Some states have made it easier for people to vote by mail and vote in-person before election day. Other states have closed polling locations.
The changes being made to voting laws will culminate in the 2020 Presidential election on Nov. 3.
Already, the presidential election has become a battleground for those seeking to expand the right to vote and those seeking to curtail it. Many voting rights advocates argue that voting-by-mail needs to be expanded to protect the health of immuno-compromised people in the time of COVID-19.
"One of my biggest concerns is the misinformation about voting by mail," Jackson said. "We’ve seen attacks on the validity of absentee voting that are inaccurate. There are relatively few incidents of voter fraud across the country, and the postal service has systems in place to make sure that ballots don’t just get where they need to be — but that they’re also verified and tracked."

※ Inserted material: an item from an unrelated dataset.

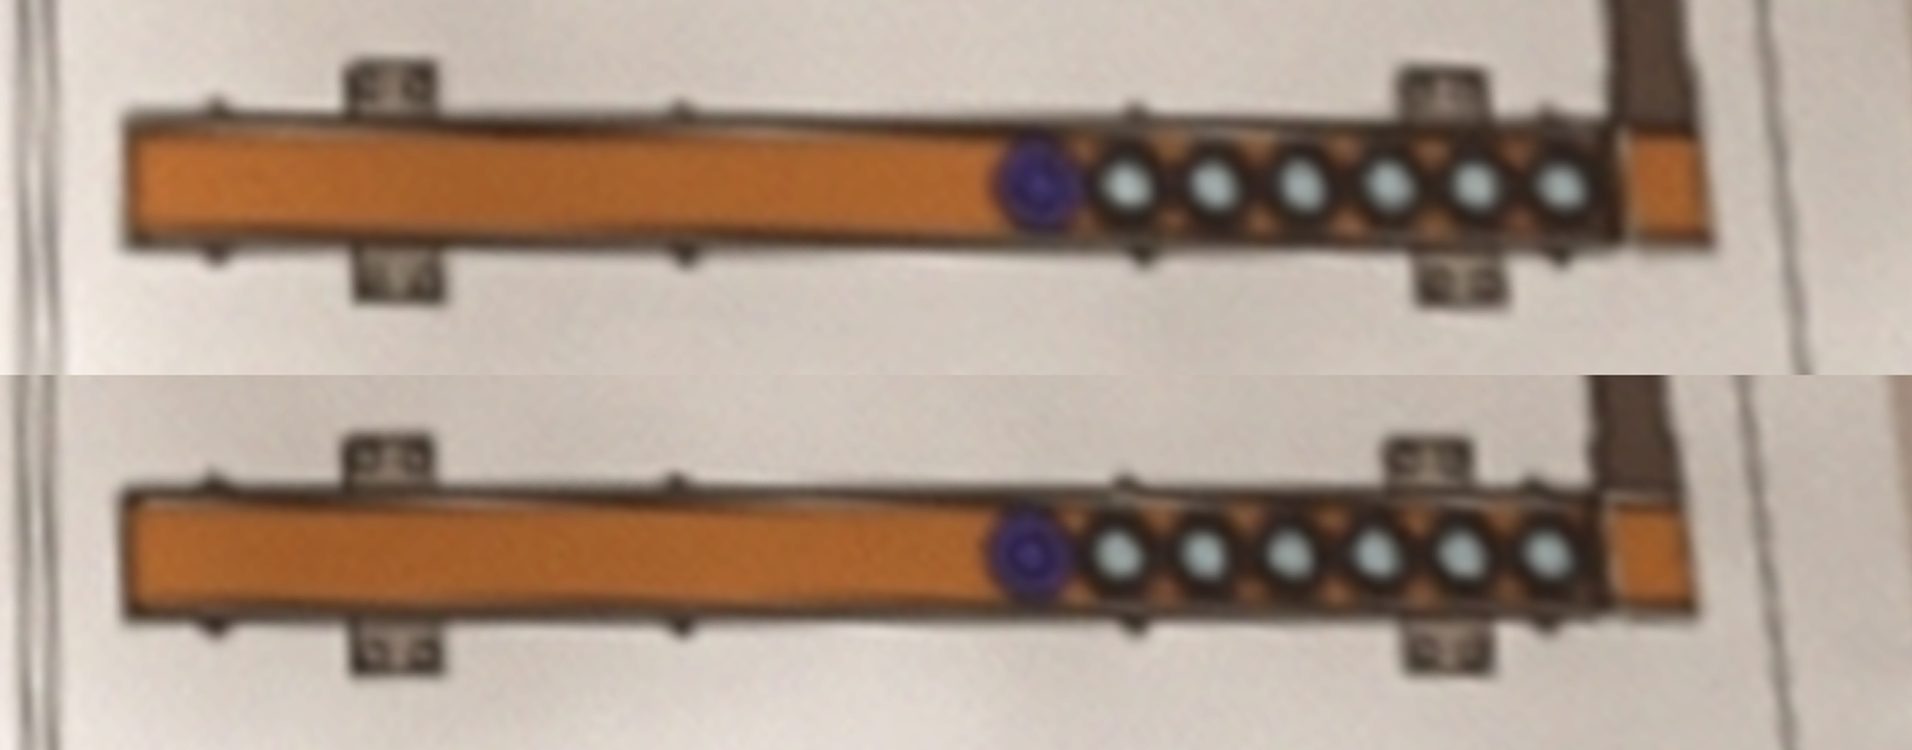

Following John Lewis’ death, voting rights advocates have argued that Congress should prioritize the passage of the Voting Rights Advancement Act to restore the original amendment and create new protections.
"The number one way we can honor John Lewis is for the senate to pass the bill to restore the Voting Rights Act," Jackson said. "The thing he shed blood for, the same things he fought for, nearly died on that [Selma] bridge for, have been taken away towards the end of his life. It’s a shame in the final years of his life that he saw the thing he worked so hard for stripped away."
There’s another bill awaiting a vote in the senate that would ensure a safe 2020 election by making it easier to vote early and by mail, while providing voting stations with personal protective equipment (PPE) and more personnel.
"We need to have early voting having, no-excuse vote-by-mail," Daniels said. "If you’re going to have in person balloting, you have to make sure it’s safe, and certainly adheres to public health and safety requirements. We have to invest in PPE and masks. There’s legislation in Congress that’s on Mitch McConnell’s desk that would give states the money they need to ensure a safe election."